Photo by Michael Hays under a CC Licence.
A revolutionary overhaul of education policy is underway in India, and is driving a wedge through the country’s schooling sector. The Right to Education Act aims to provide free schooling for all children aged between 6 and 14. A central premise of the act – and the one that has caused the greatest stir – is the demand that private schools admit a quarter of their students for free.
There is a vast disparity in educational quality between state and private schools in India. The 25 per cent reservation aims to give disadvantaged families access to superior education at elite institutions. However, there are deeper motives: by forcing children of different groups to learn, eat and play together, the government is attempting to bridge the social chasm between rich and poor.
The proposal has had a mixed reception. The act was implemented in April 2010, but in Delhi alone at least 9,789 children were denied admission by schools in its first year, with 199 schools refusing to provide registration forms to children seeking a seat under the quota, according to the Times of India.
Schools cite several reasons for their opposition. They say they cannot afford to educate children for free. They also believe students from disadvantaged groups will struggle academically, holding back their peers. Some believe that children from two ends of the social spectrum will find it difficult to integrate. Meanwhile, the parents of existing pupils are concerned that their fees will rise to compensate for disadvantaged pupils and that competition for places will intensify. They are also suspected to be uncomfortable with the idea of their children mixing with the lower classes.
The financial argument is a weak one. Some funding will come from the state, and education consultant Abha Adams estimates that the cost of subsidizing students would be about two per cent of schools’ annual income.
‘Well-run private schools generate considerable surpluses,’ she wrote in a column for the online development magazine, Education World. ‘Only a few schools won’t be able to absorb [this cost].’
The other worries are more legitimate. Wealthy children have an academic advantage. Their parents are likely to be able to help with homework and afford private tuition, while poor students’ parents may be poorly educated or illiterate. It would indeed be naive to imagine that integration will be smooth in a country where class divisions are so stark.
Already there have also been allegations of unjustified expulsion, harassment and discriminatory treatment by schools. In July, the Delhi Commission for Protection of Child Rights claims to have received 12,000 complaints from parents. Problems are likely to arise between teachers and parents of lower economic backgrounds, who may lack confidence. There is also a linguistic gap: many private schools teach in English, which most poor households do not speak.
But these are circular arguments. The purpose of these measures is to address the very divisions that schools cite as obstacles. Difficulty is no reason to abandon a progressive endeavour that could fundamentally alter the balance of power in Indian society.
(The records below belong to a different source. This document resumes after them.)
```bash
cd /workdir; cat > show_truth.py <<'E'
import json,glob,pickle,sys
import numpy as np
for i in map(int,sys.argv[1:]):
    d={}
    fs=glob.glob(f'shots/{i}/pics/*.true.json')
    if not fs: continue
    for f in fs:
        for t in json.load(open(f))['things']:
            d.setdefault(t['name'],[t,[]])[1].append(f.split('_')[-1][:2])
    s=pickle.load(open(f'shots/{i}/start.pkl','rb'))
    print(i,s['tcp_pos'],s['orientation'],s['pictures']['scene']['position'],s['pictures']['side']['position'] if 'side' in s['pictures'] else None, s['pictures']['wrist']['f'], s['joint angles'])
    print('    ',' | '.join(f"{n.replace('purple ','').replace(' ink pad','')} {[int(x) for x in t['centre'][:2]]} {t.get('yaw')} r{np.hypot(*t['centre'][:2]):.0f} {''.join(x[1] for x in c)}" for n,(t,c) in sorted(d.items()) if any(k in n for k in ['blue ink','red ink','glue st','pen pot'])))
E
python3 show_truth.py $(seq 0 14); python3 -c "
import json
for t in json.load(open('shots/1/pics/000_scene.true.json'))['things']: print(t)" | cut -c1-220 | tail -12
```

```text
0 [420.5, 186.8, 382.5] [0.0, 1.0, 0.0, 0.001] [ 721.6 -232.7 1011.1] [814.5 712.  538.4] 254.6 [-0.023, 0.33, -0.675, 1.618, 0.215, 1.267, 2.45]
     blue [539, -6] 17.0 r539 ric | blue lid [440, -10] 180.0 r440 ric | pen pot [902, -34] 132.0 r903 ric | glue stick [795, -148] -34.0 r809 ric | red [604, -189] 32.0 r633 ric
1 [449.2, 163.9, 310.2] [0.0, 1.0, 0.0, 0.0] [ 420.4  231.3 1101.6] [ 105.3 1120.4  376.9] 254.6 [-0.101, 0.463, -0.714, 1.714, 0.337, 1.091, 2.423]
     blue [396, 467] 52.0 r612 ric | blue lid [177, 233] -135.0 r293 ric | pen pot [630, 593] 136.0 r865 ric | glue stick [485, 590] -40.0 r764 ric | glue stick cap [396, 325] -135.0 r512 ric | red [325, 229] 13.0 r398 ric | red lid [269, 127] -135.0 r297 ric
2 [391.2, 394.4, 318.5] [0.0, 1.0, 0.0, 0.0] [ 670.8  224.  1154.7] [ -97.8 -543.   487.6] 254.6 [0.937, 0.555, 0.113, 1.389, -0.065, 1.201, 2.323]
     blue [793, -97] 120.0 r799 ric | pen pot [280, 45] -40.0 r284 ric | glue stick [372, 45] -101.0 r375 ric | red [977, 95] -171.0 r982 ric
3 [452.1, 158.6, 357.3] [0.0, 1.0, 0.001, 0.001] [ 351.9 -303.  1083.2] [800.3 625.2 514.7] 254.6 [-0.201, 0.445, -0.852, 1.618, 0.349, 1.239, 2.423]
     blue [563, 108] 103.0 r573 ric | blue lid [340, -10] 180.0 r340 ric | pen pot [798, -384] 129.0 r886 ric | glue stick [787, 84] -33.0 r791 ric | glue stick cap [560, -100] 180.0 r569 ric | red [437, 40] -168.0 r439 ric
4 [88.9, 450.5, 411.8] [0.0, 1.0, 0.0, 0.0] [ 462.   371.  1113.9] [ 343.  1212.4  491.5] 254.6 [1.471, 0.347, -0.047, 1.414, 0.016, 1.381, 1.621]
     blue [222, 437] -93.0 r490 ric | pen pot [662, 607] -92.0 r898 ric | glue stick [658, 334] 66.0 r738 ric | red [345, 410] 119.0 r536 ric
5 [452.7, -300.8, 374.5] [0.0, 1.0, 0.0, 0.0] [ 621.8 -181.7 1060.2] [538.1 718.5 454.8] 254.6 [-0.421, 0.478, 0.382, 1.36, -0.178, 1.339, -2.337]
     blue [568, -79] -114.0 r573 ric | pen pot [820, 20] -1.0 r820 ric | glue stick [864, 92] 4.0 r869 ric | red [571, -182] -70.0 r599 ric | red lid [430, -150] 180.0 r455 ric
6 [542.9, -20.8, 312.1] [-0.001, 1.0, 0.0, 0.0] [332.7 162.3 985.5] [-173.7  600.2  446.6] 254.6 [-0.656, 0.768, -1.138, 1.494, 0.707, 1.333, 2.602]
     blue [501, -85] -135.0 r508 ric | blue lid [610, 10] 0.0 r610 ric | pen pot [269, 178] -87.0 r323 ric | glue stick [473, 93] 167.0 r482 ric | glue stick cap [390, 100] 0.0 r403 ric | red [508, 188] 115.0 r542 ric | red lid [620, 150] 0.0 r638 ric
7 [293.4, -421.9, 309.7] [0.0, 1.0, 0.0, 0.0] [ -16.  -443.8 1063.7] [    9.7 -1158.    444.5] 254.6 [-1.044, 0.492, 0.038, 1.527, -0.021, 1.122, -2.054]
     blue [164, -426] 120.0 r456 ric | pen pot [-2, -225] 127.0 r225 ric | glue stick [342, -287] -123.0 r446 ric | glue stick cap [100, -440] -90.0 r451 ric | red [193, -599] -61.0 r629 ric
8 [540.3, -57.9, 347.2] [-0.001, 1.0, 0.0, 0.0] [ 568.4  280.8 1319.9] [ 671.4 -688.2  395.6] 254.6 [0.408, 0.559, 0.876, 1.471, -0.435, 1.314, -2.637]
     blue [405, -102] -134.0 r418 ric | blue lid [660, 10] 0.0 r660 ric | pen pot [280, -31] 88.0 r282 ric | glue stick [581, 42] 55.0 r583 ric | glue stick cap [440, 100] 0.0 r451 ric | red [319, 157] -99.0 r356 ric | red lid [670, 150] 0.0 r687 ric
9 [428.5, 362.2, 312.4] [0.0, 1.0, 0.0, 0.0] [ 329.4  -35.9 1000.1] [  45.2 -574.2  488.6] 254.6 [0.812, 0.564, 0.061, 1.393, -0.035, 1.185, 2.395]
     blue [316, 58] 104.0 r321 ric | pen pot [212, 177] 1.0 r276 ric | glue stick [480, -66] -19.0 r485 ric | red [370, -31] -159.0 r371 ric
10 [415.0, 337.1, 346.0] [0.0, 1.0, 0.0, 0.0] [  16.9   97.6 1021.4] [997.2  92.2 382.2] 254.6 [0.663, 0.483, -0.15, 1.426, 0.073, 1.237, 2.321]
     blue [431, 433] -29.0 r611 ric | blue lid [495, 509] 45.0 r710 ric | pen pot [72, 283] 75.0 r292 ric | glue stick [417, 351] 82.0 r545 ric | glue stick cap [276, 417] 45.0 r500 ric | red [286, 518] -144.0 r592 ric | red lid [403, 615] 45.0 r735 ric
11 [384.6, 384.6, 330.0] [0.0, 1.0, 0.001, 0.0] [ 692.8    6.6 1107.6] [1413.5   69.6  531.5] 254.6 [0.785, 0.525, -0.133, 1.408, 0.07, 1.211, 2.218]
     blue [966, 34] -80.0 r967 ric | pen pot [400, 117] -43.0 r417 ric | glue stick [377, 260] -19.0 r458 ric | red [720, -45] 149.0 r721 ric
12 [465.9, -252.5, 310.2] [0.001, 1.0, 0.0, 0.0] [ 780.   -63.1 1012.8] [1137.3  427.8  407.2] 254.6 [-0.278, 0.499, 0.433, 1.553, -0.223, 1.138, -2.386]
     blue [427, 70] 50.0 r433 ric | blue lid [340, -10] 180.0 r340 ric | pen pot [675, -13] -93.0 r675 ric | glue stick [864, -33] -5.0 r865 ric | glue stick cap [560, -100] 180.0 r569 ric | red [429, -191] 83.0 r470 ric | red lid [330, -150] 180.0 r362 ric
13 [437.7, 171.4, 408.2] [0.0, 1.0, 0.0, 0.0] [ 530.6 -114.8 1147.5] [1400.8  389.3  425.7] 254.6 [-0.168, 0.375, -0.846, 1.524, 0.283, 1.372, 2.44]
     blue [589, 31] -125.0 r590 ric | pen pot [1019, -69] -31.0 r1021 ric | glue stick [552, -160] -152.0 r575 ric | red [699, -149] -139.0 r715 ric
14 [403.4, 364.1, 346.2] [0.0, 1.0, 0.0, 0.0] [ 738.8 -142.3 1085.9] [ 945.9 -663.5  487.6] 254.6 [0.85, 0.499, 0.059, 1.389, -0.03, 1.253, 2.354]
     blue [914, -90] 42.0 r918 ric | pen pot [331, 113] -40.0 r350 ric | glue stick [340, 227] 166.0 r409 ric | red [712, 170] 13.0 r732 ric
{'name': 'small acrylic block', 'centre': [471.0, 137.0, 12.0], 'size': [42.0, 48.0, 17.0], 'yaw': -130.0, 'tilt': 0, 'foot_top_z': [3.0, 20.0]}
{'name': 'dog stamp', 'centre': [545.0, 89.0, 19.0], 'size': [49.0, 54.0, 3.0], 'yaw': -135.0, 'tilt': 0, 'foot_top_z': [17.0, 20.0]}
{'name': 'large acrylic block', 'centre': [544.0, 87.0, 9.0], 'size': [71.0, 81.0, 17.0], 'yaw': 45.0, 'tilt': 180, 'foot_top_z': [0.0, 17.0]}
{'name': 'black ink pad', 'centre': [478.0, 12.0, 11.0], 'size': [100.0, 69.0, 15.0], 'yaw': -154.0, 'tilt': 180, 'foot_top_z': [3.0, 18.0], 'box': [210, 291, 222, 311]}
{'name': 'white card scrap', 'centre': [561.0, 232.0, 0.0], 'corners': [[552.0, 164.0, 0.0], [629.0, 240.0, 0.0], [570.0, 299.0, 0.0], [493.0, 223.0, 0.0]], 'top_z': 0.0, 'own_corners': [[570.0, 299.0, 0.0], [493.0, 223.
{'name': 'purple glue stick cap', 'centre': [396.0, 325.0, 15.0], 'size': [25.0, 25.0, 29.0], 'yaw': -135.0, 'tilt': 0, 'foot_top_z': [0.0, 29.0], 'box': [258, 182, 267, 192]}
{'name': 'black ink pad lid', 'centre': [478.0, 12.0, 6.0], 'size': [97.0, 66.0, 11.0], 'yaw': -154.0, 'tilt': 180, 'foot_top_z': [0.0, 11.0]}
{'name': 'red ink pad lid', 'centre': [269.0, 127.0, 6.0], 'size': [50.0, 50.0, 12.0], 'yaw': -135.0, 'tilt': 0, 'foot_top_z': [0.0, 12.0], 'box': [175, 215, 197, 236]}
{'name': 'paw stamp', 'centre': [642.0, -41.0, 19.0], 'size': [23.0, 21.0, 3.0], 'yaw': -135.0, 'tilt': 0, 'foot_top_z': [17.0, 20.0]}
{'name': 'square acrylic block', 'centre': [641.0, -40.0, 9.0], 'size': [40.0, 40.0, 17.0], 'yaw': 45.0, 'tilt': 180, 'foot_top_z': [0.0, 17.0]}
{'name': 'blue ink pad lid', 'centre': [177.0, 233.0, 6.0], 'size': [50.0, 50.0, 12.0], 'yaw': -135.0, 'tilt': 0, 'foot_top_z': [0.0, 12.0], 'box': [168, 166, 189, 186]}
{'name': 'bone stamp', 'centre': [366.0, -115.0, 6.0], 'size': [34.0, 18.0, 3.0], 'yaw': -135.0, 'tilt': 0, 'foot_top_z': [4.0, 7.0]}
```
Implementation will be gradual. Instead of forcing schools to apply the rule at all levels, only the lowest grade will take in free pupils to start with and, as these pupils progress, the year below it will take in another 25 per cent and so on.
This, along with appropriate training and research into teaching methods, should allow everyone time to adjust. ‘Peer tutoring and support in academic programmes would help to bridge the learning gaps that students with inadequate pre-school education will need to overcome,’ says Adams.
Integration is also achievable. A quarter will hopefully be a substantial enough proportion for pupils to feel comfortable, and mixing will begin at a young age, when children’s social instincts are still malleable. Adams says schools will need to make the financial disparity between pupils less apparent, for instance by banning branded goods and large amounts of money in school, and making it compulsory for everyone to use the school bus.
There are further complexities. Given India’s population, the scheme will undoubtedly be oversubscribed. It is vital, then, that the less headline-worthy aspects of the act are given attention – such as the plan to improve the standard of state education and to eliminate the costs of sending children to school.
But there is cause for optimism. India has a tradition of using affirmative action to tackle social divisions. And it is in a person’s formative years that social attitudes are created. If parents, schools and public authorities work together, less segregated classrooms might just create a more inclusive nation.